Foto: Gabriela Felin

rolê trevas pt. II e a morte de uma taurina

Durante a turnê de rolê trevas pt. II, já existiam rascunhos para o segundo disco da Quem é você, Alice?. No entanto, quando questionados sobre tudo o que estava sendo trabalhado para esse projeto, o trio responde: “a gente deu um tempo por dois meses. Paramos pra pensar um pouco na vida, inclusive, dar uma relaxada.”

“As músicas antigas, que a gente já tava produzindo, mesmo que a gente tenha participado do processo criativo delas, a gente pensou que seria melhor só, tipo, deixar no passado e, enfim, fazer o nosso trabalho, tentar fazer, tipo, a nossa, tá ligado?”, explica Mi. 

Ela continua: “tem uma ou duas músicas que são composições do ano passado, mas eu acho que a maior parte foi feita realmente esse ano. Então são coisas bem recentes e eu acho que o processo é bem recente, assim, bem madurinho.”

Os vocais de Milena, que sempre estiveram por aqui, agora ganharão ainda mais exposição 🙂 (Foto: Gabriela Felin)

A virada de chave surgiu de um convite do selo Naif, em que Wendel e Gustavo chamaram o trio para conversar. “A gente chegou com uma ideia, pegamos as poucas músicas que já tinham e pensamos em fazer um EP”, explica Pires. “até que chegou o momento deles falarem: ‘o que vocês acham de fazermos um álbum?’.”

“Aí a gente pensou, ‘ah, mas não tem música pronta’, e eles disseram: ‘mas a gente não tem prazo, não tem período pra lançar’, e pra mim, pessoalmente, foi o que mais pegou, realmente, a gente não tinha prazo e nem pressão pra lançar nada”, relembra o baixista.

Sobre “a morte de uma taurina”, faixa amada pelos fãs da qeva., a resposta pode não ser tão legal: “A gente engavetou”, revela Conrad. “Basicamente, consideramos colocar ela no álbum, trocar as vozes. Foi uma conversa intensa, mas acontece, às vezes as coisas não vão pra frente. Ficou pra trás.”

Pires adiciona: “Apesar da gente ter participado do processo criativo, a gente não sentia que a música era nossa, sabe? E aí eu acho que foi isso que pegou mais.”

O repertório ao vivo daqui pra frente

E “Diamantina”, “óbito”, “para todas as ruas de porto alegre em que eu (não) te beijei” entre outras pedidas pelos fãs nos shows?

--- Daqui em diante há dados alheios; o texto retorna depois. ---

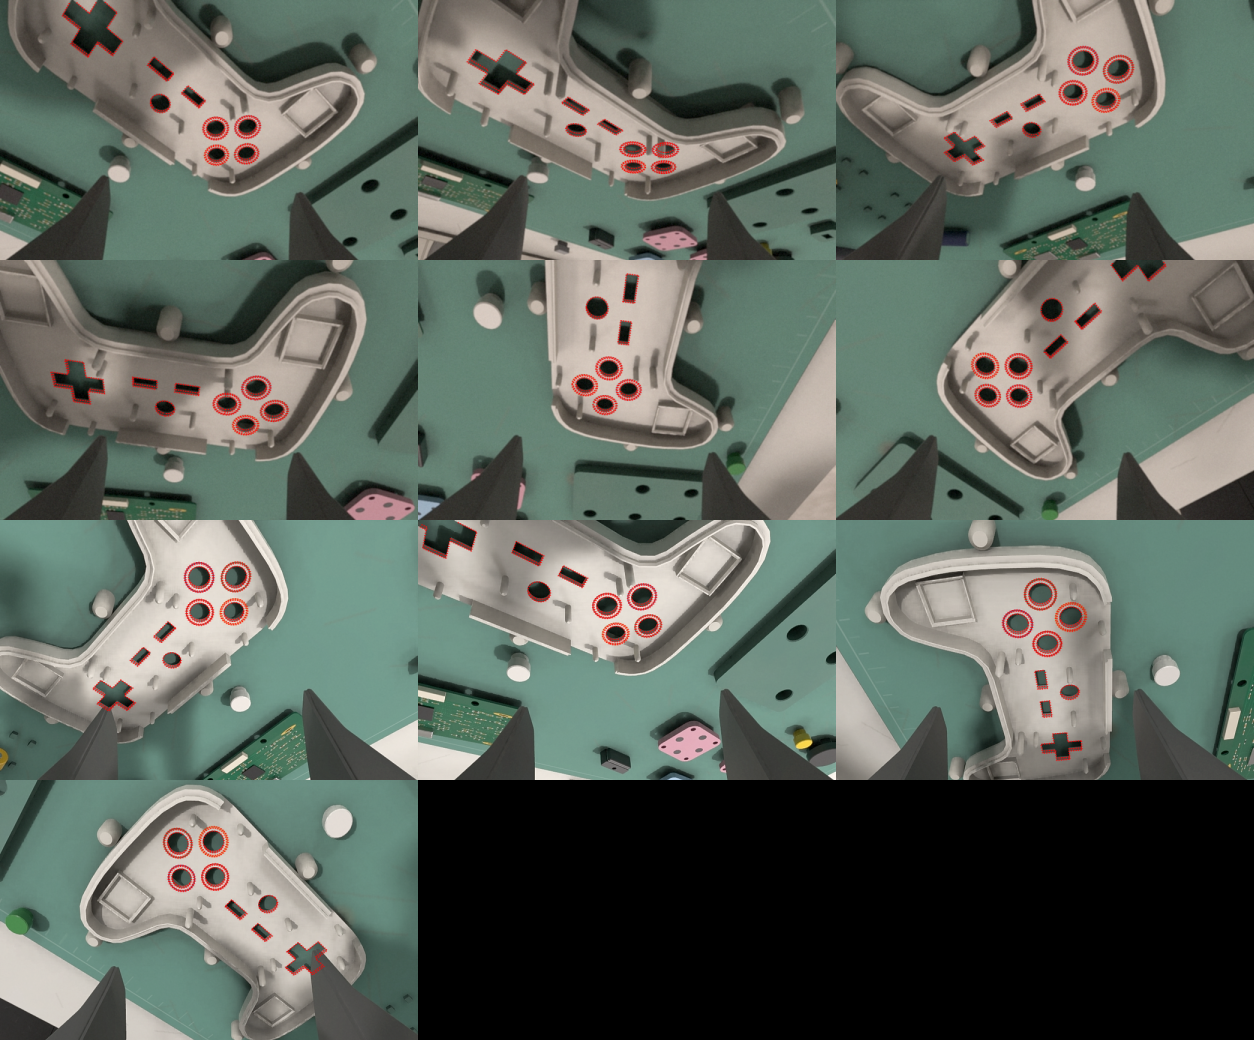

Milena responde que sim, as músicas antigas ainda farão parte dos setlists — afinal de contas, trata-se de faixas criadas pelos três, também.

“A gente até fez uma possível setlist com algumas músicas novas e antigas também. Incluindo coisas bem mais antigas do que o álbum”, revela a vocalista e guitarrista. “Acho que dá pra misturar, mas no momento que a gente sentir que é para ser novo, é isso. Por enquanto, a gente entra nessa mesclagem.”

Conrad adiciona: “eu me coloco no lugar dos ouvintes. A gente tava numa discussão de, por exemplo, de tocar ou não ‘Antítese’, que é uma música que muita gente acabou conhecendo a qeva por ela. Tem que entender o público. Eu entendo o público que quer ir num show, pagou o show.” 

Ele conclui: “Então aguardem músicas conhecidas. A gente vai selecionar as que fazem mais sentido. Vão ter músicas antigas, vão ter músicas novas. Vai rolar isso aí, com certeza. A gente também vai querer fazer versões diferentes das músicas. As músicas vão existir, mas talvez elas sejam diferentes nos shows.”

Reprodução / Instagram

Futuro

Nem tudo é sobre amor será anunciado oficialmente nas redes sociais da Quem é você, Alice? nesta semana, com previsão de lançamento para agosto. Antes disso, no entanto, o público poderá conferir mais três singles que estão por vir.

Além disso, a qeva. segue com um show marcado para o dia 10 de julho, no Ocidente, junto com a Isotopxs. É o primeiro show da banda em mais de seis meses fora dos palcos, e é claro, com a nova formação.

E em São Paulo? Sim. O trio possui passagem marcada para setembro deste ano na capital paulista — no festival favorito dos leitores do Downstage. Mais novidades em breve!